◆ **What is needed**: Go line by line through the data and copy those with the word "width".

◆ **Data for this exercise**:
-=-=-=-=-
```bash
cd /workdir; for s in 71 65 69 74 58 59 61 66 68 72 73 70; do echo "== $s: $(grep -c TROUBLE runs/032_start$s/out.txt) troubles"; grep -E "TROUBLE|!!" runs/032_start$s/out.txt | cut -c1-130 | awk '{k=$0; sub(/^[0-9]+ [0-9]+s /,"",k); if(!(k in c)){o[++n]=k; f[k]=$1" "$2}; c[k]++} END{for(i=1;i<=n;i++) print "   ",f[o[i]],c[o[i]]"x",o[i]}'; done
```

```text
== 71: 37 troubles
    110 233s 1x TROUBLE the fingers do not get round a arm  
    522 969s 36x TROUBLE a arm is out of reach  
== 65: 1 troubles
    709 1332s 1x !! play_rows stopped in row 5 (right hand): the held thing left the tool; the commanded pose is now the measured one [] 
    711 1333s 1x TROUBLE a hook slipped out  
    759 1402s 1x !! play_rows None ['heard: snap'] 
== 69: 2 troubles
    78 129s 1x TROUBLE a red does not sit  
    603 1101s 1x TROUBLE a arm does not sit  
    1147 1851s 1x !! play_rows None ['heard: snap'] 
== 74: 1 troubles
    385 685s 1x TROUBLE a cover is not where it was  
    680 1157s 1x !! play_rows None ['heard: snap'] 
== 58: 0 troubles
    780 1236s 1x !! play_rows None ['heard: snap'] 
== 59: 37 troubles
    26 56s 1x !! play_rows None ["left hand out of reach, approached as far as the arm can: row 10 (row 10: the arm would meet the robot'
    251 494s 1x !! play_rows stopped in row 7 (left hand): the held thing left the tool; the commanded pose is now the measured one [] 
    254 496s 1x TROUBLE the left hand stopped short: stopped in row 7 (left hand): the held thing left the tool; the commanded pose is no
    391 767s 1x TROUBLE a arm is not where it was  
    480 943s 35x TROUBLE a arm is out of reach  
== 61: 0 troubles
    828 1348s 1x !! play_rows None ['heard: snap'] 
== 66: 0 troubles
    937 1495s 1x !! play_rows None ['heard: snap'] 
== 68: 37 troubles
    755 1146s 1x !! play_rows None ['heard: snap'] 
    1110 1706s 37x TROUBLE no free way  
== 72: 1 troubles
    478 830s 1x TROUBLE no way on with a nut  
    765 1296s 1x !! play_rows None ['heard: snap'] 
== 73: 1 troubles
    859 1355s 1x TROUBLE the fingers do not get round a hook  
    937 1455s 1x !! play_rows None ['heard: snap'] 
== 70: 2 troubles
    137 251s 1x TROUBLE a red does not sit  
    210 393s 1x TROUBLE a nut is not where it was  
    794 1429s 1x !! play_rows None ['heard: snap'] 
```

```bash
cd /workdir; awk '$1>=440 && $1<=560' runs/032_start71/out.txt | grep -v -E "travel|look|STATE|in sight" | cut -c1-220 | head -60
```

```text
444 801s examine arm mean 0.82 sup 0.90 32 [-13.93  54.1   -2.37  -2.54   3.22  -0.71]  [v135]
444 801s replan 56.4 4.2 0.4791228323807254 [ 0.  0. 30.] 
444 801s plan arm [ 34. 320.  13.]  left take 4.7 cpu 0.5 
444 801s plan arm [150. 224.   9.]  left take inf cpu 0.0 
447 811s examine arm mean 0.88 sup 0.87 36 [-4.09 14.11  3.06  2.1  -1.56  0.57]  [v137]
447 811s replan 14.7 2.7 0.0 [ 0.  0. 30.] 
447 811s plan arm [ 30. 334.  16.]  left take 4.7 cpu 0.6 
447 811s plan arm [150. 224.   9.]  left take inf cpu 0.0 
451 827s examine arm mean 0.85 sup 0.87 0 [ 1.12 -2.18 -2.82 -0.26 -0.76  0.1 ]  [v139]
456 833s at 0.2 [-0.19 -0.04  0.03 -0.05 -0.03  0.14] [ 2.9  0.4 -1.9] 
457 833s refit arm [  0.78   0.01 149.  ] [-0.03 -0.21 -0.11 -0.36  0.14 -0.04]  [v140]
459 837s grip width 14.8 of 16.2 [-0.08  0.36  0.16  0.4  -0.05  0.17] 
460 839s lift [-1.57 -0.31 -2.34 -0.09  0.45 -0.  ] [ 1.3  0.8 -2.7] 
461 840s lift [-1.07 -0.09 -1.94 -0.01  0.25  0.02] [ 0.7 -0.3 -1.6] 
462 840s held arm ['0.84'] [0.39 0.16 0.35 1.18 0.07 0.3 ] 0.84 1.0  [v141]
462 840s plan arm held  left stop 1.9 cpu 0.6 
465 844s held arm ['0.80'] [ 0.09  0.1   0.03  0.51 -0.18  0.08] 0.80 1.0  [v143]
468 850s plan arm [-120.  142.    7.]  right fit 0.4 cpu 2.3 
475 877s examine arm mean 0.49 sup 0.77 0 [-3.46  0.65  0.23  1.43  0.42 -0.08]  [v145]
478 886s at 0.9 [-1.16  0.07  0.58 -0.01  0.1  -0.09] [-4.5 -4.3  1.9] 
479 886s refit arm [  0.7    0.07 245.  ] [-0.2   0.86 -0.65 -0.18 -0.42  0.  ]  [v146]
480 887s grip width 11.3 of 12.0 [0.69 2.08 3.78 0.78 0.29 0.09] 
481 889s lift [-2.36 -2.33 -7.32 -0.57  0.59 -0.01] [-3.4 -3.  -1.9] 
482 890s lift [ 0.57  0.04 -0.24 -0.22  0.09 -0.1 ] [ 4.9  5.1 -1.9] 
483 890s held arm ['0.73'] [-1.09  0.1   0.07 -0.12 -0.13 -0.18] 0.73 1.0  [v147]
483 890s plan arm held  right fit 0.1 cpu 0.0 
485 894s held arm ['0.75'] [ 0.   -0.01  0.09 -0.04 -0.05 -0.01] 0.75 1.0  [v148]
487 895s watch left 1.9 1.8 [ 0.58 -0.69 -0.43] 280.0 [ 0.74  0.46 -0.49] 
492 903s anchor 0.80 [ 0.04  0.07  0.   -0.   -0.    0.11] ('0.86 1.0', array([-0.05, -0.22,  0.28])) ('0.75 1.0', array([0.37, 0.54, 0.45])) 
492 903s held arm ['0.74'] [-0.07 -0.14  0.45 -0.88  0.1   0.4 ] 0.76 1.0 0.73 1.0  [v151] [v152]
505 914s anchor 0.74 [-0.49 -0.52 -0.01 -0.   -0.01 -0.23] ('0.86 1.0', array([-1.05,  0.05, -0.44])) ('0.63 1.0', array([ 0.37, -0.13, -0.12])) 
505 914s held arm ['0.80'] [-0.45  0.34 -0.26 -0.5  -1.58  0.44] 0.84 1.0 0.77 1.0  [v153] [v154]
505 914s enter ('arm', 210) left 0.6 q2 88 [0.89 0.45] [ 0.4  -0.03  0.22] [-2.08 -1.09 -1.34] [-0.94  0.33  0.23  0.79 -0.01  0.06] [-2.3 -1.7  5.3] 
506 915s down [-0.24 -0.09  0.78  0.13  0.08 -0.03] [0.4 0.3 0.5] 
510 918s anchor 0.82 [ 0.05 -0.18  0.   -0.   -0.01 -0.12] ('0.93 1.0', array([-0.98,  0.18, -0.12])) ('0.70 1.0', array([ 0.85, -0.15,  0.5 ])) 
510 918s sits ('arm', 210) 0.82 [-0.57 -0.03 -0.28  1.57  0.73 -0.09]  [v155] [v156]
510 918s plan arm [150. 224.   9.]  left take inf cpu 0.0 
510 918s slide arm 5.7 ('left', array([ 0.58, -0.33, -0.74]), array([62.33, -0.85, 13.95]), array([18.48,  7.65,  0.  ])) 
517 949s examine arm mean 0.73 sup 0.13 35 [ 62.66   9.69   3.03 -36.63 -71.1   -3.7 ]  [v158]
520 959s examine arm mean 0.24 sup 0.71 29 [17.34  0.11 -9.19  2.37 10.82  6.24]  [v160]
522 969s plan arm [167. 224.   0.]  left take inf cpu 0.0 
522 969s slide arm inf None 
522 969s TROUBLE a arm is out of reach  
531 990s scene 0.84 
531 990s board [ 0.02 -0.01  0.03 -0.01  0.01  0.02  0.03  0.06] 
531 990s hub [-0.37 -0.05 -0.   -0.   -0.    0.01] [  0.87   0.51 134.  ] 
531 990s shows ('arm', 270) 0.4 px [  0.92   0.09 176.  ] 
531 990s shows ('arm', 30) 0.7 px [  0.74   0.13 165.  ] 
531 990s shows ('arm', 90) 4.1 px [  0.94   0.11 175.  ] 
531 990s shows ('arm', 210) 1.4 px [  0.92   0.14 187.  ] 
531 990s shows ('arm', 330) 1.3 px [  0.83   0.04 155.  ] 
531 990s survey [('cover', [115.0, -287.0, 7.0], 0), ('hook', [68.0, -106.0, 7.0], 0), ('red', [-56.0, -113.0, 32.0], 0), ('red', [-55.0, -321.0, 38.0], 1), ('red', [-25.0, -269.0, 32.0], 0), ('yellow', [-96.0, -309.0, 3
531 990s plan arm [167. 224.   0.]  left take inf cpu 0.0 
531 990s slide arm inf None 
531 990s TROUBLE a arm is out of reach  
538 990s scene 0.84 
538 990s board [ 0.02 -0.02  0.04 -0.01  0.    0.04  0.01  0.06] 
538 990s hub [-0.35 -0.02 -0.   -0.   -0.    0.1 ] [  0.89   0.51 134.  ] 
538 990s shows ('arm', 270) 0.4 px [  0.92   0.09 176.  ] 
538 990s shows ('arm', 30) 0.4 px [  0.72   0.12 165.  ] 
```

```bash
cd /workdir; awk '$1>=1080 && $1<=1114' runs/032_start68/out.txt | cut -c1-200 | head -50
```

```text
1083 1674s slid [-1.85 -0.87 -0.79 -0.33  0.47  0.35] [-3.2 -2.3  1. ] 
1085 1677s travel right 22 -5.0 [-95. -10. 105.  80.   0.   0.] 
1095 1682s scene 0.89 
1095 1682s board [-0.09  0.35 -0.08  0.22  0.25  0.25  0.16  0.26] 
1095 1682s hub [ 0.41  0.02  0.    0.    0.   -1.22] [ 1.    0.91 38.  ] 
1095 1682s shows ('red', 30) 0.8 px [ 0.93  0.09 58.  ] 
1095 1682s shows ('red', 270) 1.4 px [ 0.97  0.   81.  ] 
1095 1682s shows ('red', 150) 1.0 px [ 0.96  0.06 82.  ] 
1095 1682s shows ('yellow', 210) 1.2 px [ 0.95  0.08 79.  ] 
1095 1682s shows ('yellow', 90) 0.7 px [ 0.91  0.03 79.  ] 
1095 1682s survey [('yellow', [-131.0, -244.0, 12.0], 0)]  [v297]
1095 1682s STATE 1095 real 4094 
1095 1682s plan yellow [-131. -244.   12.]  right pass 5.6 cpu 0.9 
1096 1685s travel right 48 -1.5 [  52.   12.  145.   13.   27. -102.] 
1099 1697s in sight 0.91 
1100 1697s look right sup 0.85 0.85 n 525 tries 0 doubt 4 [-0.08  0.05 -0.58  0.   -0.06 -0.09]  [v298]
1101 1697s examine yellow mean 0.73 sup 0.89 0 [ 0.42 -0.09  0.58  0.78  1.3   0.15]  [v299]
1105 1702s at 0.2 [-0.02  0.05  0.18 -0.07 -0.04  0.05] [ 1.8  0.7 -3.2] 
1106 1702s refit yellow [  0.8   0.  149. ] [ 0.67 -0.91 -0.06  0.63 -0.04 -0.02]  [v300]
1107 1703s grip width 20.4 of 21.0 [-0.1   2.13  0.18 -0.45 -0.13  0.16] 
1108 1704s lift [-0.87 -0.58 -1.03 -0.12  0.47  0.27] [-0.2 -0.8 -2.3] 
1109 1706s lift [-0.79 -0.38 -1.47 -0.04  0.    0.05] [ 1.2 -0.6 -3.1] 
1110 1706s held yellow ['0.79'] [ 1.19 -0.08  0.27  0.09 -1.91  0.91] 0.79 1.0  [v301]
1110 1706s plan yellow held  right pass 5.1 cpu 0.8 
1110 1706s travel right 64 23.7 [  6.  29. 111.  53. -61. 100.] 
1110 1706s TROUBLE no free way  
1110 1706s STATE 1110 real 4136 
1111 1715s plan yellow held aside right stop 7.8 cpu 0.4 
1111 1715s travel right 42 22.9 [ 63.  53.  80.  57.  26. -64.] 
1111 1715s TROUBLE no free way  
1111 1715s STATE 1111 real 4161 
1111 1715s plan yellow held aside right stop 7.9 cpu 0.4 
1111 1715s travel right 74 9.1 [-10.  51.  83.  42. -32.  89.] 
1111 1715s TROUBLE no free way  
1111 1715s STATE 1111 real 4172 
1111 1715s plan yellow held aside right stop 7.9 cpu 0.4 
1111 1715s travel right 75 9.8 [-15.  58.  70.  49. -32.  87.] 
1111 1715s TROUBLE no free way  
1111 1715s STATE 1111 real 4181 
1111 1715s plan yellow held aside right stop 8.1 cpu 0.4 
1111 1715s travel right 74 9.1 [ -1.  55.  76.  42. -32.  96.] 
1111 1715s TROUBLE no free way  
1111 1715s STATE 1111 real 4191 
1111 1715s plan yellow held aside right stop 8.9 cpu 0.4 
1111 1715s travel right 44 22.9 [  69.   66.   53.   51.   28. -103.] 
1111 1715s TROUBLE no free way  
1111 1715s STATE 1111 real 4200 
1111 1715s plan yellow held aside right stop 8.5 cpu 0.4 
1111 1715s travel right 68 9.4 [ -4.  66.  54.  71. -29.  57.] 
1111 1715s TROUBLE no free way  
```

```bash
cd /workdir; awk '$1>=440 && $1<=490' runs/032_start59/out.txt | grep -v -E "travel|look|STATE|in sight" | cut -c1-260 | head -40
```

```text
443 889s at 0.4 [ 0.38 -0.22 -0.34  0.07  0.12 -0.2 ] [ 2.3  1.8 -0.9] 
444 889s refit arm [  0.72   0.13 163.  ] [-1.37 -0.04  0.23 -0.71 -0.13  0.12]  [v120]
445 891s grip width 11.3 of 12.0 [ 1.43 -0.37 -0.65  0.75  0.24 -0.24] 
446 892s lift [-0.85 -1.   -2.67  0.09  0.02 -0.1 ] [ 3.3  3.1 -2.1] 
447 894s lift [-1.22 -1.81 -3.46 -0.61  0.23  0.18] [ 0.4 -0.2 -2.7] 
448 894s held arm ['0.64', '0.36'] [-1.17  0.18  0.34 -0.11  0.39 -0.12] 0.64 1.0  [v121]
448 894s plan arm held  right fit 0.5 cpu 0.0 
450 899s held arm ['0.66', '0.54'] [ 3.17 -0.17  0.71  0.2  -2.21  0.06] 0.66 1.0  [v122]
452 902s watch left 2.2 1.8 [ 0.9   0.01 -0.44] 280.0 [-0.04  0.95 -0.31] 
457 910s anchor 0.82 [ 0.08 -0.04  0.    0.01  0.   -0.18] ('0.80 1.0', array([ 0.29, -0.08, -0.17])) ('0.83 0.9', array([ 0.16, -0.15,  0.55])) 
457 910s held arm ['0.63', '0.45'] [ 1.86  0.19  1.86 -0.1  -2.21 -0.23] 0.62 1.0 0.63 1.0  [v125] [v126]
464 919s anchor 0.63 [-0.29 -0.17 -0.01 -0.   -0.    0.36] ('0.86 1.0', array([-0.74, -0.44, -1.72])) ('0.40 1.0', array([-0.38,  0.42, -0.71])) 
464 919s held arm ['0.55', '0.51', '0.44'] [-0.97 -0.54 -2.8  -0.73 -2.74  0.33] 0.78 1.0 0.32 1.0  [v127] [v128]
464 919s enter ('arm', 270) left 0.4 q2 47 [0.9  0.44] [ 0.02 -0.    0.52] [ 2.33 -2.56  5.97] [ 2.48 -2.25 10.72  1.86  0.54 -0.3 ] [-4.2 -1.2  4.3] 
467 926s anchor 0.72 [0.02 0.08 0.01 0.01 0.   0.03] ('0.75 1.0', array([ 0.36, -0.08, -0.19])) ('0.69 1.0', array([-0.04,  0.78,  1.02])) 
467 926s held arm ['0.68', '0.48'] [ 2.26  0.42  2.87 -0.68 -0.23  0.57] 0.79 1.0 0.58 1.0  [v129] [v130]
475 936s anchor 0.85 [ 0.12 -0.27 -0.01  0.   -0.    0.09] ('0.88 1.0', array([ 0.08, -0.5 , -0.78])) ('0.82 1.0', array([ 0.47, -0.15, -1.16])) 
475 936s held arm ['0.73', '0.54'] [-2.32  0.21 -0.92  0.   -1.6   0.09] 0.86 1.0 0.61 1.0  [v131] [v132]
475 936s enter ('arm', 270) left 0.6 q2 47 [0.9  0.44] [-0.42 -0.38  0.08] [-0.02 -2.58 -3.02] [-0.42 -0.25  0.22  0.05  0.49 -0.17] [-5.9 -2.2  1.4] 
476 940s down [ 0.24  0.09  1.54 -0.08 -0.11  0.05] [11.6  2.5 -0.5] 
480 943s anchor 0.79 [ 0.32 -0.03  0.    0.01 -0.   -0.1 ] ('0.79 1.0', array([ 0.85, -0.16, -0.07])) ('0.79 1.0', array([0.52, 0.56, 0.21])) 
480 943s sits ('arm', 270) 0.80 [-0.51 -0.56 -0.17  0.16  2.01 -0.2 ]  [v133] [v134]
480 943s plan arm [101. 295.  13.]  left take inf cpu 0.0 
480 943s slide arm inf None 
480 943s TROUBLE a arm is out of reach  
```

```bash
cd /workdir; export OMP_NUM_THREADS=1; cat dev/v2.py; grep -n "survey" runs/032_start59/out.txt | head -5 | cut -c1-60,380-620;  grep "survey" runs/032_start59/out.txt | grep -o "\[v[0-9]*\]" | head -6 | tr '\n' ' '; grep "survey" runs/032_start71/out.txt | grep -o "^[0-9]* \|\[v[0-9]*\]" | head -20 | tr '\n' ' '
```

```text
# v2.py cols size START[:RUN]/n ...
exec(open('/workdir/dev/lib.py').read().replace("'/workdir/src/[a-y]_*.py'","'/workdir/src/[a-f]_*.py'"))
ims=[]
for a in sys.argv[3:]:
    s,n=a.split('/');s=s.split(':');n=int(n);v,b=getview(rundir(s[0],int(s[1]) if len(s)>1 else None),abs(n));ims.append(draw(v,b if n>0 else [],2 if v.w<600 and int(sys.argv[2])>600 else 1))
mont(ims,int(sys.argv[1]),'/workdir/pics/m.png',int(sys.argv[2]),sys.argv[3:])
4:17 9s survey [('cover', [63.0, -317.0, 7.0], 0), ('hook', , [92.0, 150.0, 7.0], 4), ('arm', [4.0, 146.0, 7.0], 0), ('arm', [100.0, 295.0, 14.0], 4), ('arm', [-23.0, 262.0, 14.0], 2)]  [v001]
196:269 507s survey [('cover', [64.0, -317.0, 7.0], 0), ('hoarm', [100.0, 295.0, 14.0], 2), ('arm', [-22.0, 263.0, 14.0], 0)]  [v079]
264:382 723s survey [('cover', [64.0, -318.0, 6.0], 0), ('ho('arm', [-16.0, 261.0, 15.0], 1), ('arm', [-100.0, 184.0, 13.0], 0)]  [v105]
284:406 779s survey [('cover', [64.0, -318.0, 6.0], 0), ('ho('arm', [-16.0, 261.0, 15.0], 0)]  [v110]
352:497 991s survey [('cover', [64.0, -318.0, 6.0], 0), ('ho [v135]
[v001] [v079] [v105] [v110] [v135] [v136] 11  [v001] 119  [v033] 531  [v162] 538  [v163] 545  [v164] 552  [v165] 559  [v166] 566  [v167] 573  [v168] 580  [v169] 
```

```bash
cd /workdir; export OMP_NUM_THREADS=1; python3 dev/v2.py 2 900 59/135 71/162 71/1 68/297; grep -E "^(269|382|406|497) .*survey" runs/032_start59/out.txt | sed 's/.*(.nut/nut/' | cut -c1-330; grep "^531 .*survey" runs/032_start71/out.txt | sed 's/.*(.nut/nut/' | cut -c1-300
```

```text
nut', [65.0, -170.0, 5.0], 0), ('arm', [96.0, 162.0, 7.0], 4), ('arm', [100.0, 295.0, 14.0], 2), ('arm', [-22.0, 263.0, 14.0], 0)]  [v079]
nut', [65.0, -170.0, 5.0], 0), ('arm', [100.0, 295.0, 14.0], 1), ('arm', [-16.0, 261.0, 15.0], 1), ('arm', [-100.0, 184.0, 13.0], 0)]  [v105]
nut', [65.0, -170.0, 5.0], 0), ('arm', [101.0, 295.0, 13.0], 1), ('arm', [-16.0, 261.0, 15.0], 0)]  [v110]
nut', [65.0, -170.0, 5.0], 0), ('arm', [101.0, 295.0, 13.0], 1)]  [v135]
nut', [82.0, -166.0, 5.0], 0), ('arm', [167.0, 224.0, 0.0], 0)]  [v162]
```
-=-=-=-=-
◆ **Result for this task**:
459 837s grip width 14.8 of 16.2 [-0.08  0.36  0.16  0.4  -0.05  0.17] 
480 887s grip width 11.3 of 12.0 [0.69 2.08 3.78 0.78 0.29 0.09] 
1107 1703s grip width 20.4 of 21.0 [-0.1   2.13  0.18 -0.45 -0.13  0.16] 
445 891s grip width 11.3 of 12.0 [ 1.43 -0.37 -0.65  0.75  0.24 -0.24] 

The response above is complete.